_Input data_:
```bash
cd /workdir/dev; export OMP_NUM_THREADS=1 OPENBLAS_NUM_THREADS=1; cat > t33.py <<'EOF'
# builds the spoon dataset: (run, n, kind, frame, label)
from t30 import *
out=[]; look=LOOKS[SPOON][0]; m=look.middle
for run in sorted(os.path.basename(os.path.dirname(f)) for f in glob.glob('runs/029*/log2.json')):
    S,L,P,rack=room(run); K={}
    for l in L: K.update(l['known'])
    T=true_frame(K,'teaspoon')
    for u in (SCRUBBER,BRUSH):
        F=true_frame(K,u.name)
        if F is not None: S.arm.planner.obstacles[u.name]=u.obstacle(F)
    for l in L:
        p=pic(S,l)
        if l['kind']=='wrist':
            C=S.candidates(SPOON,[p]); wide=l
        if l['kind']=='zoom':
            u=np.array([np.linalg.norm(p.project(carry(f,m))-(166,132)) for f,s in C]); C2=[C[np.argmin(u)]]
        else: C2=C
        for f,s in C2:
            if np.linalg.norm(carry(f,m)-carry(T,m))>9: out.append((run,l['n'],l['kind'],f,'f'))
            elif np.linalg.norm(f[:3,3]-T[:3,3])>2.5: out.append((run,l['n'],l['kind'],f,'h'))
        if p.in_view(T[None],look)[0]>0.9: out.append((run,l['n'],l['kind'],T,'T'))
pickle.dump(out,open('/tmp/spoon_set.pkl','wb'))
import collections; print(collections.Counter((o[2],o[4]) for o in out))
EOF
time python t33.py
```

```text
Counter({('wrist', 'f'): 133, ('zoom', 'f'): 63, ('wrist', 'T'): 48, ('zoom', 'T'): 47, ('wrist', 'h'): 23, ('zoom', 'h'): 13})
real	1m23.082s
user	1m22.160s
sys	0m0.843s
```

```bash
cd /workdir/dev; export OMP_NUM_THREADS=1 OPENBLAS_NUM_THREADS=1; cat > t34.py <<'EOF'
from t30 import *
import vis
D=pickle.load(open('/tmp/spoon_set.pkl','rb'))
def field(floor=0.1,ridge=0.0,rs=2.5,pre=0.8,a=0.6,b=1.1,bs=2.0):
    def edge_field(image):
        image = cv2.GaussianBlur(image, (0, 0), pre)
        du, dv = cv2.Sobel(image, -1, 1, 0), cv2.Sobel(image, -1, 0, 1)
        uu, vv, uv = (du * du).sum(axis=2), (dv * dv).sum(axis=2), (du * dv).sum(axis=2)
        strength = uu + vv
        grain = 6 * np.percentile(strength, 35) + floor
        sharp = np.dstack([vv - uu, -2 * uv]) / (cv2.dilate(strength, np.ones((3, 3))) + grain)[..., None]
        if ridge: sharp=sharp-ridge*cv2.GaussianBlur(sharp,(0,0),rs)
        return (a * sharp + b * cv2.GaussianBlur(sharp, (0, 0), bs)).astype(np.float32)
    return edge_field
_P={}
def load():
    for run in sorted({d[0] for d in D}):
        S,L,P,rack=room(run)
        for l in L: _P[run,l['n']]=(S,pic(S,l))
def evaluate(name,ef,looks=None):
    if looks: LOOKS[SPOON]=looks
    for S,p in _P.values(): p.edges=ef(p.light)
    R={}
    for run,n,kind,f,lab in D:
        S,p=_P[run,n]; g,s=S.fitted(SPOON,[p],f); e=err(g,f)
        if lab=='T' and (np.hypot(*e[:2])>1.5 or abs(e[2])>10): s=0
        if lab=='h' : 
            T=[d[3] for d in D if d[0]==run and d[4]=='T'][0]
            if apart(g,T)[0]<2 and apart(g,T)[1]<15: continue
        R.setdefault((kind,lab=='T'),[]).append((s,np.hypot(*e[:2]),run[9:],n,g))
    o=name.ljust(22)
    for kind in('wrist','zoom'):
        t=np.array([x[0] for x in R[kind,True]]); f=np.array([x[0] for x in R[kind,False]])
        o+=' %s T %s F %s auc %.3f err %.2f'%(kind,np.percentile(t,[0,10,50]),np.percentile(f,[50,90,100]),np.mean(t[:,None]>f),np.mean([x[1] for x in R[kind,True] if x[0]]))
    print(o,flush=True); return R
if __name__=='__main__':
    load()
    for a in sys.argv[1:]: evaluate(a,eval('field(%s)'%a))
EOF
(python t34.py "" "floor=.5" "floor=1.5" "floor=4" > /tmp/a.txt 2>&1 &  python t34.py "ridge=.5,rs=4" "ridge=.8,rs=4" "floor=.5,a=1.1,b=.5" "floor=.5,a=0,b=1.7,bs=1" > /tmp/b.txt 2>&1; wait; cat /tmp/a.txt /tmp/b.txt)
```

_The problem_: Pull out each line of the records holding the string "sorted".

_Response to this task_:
for run in sorted(os.path.basename(os.path.dirname(f)) for f in glob.glob('runs/029*/log2.json')):
    for run in sorted({d[0] for d in D}):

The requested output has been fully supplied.